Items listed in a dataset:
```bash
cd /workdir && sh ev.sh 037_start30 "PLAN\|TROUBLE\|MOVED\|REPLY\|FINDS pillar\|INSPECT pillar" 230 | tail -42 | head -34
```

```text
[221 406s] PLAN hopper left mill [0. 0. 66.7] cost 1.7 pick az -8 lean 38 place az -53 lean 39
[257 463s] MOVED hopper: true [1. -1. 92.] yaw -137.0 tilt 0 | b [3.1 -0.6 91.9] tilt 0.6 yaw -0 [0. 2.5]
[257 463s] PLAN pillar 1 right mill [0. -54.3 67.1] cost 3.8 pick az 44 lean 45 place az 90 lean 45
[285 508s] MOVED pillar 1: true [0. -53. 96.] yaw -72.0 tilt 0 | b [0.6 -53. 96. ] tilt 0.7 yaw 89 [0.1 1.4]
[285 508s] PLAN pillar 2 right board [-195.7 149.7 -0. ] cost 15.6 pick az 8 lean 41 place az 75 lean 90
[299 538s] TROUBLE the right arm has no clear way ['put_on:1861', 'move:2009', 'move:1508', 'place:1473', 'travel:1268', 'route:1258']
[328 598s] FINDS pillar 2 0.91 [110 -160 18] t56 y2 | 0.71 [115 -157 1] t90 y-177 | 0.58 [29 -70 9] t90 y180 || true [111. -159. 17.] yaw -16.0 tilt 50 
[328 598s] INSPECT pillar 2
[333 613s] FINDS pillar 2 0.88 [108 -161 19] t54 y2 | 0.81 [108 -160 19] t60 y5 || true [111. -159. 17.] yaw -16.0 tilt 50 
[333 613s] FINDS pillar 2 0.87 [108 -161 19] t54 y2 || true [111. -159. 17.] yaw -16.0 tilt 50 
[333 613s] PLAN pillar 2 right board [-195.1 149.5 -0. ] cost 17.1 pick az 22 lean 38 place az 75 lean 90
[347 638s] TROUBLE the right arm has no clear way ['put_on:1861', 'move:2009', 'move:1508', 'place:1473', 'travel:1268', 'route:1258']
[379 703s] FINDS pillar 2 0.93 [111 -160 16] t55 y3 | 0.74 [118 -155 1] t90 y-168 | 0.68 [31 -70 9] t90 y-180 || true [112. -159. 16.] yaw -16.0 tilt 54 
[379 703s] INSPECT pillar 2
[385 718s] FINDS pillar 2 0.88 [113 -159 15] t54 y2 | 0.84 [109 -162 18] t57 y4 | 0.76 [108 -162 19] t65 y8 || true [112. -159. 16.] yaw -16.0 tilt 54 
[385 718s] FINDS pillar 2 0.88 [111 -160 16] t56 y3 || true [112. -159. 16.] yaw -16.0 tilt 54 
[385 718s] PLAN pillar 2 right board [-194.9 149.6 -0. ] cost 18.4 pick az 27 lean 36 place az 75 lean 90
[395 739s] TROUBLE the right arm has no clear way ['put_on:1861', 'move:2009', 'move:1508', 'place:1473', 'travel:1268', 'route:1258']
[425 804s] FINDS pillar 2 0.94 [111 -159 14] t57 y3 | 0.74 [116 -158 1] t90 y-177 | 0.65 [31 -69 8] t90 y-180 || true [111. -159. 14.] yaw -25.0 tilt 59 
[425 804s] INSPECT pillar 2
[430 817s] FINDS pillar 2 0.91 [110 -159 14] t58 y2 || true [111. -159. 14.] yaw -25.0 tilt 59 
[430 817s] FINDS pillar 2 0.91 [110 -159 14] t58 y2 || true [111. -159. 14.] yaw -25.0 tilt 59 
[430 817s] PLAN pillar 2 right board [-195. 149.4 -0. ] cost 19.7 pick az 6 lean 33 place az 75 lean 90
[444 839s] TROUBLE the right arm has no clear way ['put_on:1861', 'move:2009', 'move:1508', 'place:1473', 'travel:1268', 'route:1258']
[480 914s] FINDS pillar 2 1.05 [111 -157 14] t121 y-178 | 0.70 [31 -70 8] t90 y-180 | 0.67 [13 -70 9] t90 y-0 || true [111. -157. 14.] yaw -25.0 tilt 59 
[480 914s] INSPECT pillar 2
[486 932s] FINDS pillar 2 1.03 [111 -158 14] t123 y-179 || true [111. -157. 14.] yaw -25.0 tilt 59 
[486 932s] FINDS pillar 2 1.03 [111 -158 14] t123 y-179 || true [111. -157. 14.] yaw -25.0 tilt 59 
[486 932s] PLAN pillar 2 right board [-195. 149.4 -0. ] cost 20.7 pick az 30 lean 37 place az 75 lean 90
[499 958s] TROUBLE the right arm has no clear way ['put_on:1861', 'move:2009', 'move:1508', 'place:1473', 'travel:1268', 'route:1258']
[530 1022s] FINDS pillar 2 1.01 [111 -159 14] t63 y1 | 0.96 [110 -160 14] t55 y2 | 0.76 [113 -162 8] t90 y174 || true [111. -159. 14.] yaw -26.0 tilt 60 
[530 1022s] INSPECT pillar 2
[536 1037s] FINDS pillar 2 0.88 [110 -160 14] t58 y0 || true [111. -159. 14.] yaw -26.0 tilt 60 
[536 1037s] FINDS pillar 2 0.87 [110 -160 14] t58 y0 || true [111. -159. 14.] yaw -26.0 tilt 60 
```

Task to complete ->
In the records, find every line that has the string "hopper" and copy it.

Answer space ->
[221 406s] PLAN hopper left mill [0. 0. 66.7] cost 1.7 pick az -8 lean 38 place az -53 lean 39
[257 463s] MOVED hopper: true [1. -1. 92.] yaw -137.0 tilt 0 | b [3.1 -0.6 91.9] tilt 0.6 yaw -0 [0. 2.5]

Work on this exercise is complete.